The negative impact of dubious tool answers due to undesirable goals or other unknown reasons could be intolerable to various stakeholders, depending on the domain. Since all tool AIs have cognitive limitations and work with incomplete information about the world, they cannot detect all answers with intolerable impacts. Therefore, it is necessary to create antifragile systems containing tools and human experts to limit the unavoidable risks.

Antifragile systems [39] are complex adaptive systems [40] that use events with a tolerable negative impact to adjust themselves, limit future incidents, and become more reliable in a changing world. The human immune system is an example of an antifragile system, as it becomes stronger from regular exposure to germs. Antifragile systems do not prevent the consequences of all failures caused by inadvertently introduced errors, deliberate attacks, or other causes. Instead, they “embrace failures” and learn how to improve themselves [39, 41]. Because it is impossible to know all the ways complex adaptive systems can fail, antifragile systems must limit the negative impact of incidents even though it is unknown why they happened.

In an antifragile system [39, 41] with human experts and tool AIs, the experts cannot learn how to improve the system and, thus, limit risk solely from naturally occurring dubious answers or other failures. Because natural incidents are rare and unpredictable, they provide too little information about the system. Inspired by Karl Popper’s principle of falsifiability [42], experts need to form hypotheses about the system’s behaviors periodically. The experts must then introduce artificial problems and failures in experiments to attempt to falsify the hypotheses and, thus, learn more about the system’s properties.

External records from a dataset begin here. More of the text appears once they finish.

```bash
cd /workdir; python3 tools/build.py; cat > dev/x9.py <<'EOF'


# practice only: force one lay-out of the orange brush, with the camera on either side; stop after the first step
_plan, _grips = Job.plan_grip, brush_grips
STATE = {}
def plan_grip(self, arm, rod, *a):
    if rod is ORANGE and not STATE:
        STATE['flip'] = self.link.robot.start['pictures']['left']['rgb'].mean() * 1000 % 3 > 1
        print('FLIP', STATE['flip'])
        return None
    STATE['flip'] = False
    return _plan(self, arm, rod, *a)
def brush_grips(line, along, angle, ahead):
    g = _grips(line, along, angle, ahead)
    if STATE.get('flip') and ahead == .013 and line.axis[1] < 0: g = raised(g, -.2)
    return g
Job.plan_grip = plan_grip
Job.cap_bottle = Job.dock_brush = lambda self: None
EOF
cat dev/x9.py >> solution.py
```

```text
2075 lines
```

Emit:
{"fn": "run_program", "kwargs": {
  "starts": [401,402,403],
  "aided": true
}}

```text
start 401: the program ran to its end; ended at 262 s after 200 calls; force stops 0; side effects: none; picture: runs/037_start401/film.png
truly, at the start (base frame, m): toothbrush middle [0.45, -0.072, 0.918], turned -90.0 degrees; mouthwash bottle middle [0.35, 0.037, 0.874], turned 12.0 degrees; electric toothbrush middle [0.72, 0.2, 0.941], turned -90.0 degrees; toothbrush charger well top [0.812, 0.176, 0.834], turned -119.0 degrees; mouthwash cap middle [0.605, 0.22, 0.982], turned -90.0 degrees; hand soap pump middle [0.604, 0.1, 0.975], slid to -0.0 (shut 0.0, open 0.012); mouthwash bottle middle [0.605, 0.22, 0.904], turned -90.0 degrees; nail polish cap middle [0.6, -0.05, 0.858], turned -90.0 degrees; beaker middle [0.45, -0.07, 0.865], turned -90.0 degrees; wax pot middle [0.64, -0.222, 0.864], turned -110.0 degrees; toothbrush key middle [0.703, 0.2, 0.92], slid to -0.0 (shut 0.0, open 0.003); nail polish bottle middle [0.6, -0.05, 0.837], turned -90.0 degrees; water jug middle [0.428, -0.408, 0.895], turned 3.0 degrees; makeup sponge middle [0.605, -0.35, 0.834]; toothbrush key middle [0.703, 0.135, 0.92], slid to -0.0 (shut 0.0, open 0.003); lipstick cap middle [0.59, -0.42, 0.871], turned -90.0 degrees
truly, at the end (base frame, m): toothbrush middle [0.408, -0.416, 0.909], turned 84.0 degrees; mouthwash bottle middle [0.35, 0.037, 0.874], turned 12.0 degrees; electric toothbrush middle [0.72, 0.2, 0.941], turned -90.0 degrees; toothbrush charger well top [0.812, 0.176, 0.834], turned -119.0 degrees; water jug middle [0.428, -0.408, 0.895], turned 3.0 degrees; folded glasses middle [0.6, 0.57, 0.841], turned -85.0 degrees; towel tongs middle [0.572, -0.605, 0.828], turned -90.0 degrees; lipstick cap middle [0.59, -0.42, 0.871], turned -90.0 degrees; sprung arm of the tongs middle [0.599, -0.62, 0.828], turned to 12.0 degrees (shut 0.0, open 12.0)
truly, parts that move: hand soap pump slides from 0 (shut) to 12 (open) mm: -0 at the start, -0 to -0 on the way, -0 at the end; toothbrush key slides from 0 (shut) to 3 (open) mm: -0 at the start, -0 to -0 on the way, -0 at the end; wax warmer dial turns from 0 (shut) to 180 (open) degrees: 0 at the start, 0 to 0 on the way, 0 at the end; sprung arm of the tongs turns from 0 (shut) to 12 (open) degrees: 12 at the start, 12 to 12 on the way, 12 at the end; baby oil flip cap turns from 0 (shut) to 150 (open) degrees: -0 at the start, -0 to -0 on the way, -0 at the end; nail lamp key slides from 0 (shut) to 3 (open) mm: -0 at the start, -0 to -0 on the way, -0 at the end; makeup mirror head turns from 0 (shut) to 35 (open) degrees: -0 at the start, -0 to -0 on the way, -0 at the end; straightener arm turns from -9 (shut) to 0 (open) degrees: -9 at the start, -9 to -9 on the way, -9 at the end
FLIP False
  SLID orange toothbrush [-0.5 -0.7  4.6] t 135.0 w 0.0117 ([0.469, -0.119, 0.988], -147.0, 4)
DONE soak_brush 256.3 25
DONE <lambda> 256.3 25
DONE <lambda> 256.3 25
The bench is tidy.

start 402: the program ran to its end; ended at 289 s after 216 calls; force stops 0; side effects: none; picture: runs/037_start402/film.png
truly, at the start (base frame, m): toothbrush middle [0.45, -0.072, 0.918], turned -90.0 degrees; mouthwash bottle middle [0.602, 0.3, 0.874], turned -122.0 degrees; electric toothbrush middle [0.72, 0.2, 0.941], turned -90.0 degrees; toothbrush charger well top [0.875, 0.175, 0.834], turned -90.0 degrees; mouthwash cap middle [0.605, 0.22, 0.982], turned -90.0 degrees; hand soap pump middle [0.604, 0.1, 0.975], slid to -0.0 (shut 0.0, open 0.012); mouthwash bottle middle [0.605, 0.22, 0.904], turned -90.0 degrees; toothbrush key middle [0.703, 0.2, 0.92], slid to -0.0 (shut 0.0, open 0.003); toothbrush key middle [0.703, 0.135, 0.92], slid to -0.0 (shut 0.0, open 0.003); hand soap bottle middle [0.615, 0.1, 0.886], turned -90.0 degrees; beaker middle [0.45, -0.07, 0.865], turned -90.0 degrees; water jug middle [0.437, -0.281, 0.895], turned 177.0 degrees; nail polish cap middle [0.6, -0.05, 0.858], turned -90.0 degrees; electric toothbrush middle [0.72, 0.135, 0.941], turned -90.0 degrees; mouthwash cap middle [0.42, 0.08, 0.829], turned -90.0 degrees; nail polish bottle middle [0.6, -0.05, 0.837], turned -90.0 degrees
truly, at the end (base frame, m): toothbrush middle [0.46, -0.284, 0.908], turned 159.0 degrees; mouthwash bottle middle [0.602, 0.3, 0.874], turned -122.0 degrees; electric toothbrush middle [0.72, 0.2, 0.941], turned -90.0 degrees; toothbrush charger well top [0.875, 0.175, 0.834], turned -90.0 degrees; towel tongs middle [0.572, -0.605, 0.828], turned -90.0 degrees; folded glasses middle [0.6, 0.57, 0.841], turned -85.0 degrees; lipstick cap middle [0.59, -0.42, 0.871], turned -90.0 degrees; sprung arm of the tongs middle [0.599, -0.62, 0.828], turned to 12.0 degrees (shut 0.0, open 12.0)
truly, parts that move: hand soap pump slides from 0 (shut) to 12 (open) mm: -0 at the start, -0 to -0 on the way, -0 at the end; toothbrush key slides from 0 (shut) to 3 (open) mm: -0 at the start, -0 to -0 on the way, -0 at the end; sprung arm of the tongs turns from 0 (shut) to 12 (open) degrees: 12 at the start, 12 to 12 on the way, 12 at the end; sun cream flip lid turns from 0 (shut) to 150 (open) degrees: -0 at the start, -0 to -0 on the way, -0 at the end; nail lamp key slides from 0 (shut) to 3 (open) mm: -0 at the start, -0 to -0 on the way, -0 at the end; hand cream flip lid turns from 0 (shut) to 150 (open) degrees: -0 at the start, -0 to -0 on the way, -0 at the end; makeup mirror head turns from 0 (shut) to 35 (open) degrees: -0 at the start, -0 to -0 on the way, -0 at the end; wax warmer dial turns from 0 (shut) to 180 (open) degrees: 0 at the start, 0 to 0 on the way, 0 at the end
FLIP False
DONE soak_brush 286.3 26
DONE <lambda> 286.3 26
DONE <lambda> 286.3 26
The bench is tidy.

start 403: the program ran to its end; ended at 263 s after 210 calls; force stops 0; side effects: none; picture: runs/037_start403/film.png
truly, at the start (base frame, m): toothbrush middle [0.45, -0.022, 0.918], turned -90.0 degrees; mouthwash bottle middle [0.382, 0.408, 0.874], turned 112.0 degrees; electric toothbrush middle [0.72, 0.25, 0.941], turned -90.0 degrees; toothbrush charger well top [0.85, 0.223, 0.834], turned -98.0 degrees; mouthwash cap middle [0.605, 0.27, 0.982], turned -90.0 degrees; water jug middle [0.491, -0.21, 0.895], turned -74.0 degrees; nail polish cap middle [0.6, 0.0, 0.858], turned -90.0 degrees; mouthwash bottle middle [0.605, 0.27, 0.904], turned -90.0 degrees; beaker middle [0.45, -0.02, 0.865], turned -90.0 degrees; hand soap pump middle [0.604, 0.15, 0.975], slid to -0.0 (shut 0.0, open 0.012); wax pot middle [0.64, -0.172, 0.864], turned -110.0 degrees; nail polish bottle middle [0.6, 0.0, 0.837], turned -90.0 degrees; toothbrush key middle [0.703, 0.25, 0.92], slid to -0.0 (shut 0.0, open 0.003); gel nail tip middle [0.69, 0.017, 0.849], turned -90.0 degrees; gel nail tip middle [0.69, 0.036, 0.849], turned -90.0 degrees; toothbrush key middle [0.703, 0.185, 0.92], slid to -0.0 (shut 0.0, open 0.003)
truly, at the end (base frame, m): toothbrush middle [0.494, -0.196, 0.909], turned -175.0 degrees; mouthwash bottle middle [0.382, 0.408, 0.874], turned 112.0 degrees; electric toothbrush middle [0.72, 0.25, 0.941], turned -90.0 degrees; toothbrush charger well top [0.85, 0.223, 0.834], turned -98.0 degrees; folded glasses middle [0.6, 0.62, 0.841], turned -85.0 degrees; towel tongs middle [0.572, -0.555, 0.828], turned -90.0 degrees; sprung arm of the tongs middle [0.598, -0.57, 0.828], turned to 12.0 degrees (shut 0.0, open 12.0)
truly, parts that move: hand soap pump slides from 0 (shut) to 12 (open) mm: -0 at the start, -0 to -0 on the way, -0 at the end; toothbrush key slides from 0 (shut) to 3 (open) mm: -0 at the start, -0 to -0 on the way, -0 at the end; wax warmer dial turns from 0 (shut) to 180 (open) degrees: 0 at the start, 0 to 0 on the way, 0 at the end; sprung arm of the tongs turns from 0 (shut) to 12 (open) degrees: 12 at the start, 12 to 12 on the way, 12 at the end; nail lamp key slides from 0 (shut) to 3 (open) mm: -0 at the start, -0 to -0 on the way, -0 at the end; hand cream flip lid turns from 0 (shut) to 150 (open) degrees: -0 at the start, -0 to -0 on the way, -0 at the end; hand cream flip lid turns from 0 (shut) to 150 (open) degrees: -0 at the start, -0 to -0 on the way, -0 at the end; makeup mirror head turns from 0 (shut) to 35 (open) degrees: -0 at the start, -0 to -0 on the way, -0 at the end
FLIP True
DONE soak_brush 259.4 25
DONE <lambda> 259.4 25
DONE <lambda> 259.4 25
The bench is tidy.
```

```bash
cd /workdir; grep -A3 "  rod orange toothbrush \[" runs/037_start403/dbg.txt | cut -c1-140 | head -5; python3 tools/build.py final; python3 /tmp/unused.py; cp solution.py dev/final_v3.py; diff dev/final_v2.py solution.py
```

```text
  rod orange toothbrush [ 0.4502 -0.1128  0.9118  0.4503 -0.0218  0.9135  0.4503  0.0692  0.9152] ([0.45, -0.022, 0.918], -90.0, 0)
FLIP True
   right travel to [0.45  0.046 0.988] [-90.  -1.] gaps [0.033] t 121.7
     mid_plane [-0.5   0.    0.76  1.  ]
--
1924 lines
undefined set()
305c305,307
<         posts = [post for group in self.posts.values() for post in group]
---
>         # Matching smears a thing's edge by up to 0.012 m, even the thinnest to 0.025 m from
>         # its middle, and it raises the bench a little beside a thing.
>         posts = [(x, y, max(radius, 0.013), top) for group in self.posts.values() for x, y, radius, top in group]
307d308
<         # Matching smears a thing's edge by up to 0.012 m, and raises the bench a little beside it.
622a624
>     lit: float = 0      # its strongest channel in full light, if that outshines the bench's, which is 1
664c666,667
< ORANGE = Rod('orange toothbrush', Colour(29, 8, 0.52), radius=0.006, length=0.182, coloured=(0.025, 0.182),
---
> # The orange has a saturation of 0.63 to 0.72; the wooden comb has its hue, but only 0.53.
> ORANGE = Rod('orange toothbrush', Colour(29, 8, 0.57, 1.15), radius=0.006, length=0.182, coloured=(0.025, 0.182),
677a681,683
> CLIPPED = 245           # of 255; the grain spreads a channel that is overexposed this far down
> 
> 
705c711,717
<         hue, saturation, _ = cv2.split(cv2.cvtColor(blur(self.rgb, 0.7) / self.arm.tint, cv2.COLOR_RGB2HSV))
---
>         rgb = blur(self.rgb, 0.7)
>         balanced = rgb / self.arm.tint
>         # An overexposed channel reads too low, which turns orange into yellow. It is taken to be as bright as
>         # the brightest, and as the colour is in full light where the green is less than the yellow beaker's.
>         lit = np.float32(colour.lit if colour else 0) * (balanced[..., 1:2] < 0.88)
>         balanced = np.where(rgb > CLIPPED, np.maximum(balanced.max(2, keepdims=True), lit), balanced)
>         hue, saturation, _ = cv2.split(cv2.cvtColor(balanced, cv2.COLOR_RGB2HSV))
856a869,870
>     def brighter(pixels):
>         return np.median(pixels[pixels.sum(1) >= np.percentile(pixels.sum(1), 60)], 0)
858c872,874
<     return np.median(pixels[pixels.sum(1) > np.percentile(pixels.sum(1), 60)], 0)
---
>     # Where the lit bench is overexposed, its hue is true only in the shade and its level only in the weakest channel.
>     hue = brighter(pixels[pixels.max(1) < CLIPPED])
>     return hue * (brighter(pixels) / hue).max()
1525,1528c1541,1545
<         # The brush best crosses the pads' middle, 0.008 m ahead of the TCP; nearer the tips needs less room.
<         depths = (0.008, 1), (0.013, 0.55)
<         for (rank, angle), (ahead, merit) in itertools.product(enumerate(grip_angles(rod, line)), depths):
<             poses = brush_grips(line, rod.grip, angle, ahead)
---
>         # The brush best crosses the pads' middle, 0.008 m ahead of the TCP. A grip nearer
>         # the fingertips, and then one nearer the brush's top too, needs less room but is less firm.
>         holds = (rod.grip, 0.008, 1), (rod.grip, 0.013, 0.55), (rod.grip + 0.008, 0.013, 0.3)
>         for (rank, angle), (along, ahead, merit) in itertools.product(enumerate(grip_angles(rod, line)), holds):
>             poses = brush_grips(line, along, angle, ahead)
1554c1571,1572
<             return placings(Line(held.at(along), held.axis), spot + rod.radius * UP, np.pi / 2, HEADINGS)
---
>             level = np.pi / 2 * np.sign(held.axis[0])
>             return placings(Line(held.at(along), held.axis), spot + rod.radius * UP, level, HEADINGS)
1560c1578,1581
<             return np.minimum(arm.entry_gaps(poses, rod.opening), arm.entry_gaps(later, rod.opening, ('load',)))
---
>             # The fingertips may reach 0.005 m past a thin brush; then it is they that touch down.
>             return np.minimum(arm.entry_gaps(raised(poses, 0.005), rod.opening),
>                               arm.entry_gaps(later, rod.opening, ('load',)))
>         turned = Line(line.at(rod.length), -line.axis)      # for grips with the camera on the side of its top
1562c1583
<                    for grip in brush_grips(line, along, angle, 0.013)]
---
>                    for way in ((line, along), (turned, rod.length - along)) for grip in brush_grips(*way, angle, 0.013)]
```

Periodic and comprehensive experimentation with all tools is quintessential to limiting tool answers’ negative impact. Experts in AI and other domains need to experiment regularly on tool AIs by asking questions with malicious intent, altering data, and injecting other failures to determine how the tools cope. The experimentation must occur in the production system since isolated tools behave differently. Interested readers should study Chaos Engineering [43] to learn about hypothesis falsification using experimental and control groups.

It is advantageous to limit the number of tools in a human-tool system to enable extensive monitoring and experimentation of each tool, especially during the first deployment of tools. The selection of domains in which tools answer questions is crucial. For example, providing public access to tools to answer questions on creating pandemics is a bad idea. The literature [41, 43, 44] contains more advice on creating antifragile systems. Since the IT community has much experience using cloud infrastructures to build and maintain antifragile systems [43, 44], it is reasonable to conclude that antifragile human-tool systems with acceptable non-existential risks are possible.

6 Conclusion

The paper has argued that it is theoretically possible to design and grow neocortex-based tools with general AI, expert knowledge in a single domain, and no existential risk. Consequently, rather than making intelligent agents who can wipe out humanity, the research community should focus on creating tool AIs without existential risk (and acceptable non-existential risks) to enhance and complement human cognitive abilities. Neocortex-based tools with expertise in different domains would enable the safe exploration of general AI’s enormous potential.